Na verdade, as mudanças propostas favorecem empreendimentos de interesse empresarial e não social, como a especulação imobiliária no campo e na cidade, o latifúndio, o agronegócio, as grandes empresas nacionais e estrangeiras, como a indústria de celulose e papel. A defesa dessa alteração só irá beneficiar os mesmo setores que perpetuam a prática do trabalho escravo e outras iniciativas que afrontam direitos humanos.

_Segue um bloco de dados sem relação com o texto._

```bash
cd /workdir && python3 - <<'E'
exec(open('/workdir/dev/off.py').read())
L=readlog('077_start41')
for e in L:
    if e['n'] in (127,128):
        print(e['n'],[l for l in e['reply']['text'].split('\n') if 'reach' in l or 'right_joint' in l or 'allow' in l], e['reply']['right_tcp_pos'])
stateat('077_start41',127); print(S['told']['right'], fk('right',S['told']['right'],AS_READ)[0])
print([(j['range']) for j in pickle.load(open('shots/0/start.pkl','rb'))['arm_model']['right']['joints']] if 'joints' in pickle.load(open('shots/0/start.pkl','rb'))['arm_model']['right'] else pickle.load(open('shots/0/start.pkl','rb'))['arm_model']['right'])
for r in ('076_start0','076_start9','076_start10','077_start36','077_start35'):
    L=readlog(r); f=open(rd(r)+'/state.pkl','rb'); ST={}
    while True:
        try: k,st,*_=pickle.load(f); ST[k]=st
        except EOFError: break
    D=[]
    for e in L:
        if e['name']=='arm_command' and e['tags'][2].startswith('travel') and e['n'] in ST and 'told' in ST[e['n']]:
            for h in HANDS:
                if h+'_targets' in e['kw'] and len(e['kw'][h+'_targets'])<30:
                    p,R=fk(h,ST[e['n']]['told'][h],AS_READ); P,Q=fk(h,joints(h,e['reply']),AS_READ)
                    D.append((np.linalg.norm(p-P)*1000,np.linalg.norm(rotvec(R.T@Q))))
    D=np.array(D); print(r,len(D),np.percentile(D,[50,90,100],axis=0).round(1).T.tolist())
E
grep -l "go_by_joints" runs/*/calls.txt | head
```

São estes interesses que defendem as alterações contidas no projeto, por exemplo, a suspensão das multas e anistia a crimes ambientais do latifúndio e do agronegócio, que avança de forma violenta sobre nossos bens naturais, assim como a isenção das reservas legais em qualquer propriedade.

As reservas legais são áreas que admitem exploração sustentável e assim devem ser mantidas. Somos contra a transformação de tais áreas em monocultivos de espécies exóticas. Consideramos necessário melhorar a fiscalização e denunciar o desmonte dos órgãos ambientais e, ao mesmo tempo, ter políticas de incentivo à recuperação das áreas degradadas. Não podemos retroceder.

É preciso estabelecer clara diferenciação entre a agricultura extensiva, de monocultivo para exportação, e a agricultura familiar e camponesa, responsável por 70% dos alimentos que vai para mesa dos brasileiros, segundo o censo do IBGE. Portanto, é preciso ter políticas para agricultura familiar e camponesa, que afirmam um projeto de agricultura no qual não há espaço para o agronegócio.

Precisamos reforçar uma política ambiental nacional, com maior apoio aos órgãos fiscalizadores, em vez de ceder às pressões das elites rurais para tirar essa competência da esfera federal. Nos manifestamos contra a flexibilização das áreas de preservação permanente nas áreas rurais, pois sem elas a própria agricultura estaria em risco.

Defendemos uma ampla política de reforma agrária e urbana, a demarcação das áreas indígenas e a titulação dos territórios quilombolas, com proteção de nossas florestas, rios e biodiversidade. Denunciamos a repressão aos camponeses e as populações de baixa renda nas cidades. 

O que está em jogo é o próprio modelo agrícola, ambiental e de uso do solo no Brasil, contra as propostas da bancada ruralista e do capital financeiro e especulativo.

Defendemos que nossos bens naturais sejam preservados para todos os brasileiros, para garantir o próprio futuro da humanidade.

Esperamos que a presidenta Dilma mantenha seus compromissos de campanha no que toca à não flexibilização da legislação ambiental e nos comprometemos a apoiar e dar sustentação política na sociedade para enfrentar os interesses do agronegócio que vem buscando o desmonte da legislação ambiental. Conclamamos ao povo brasileiro a se somar nessa luta contra as mudanças no Código!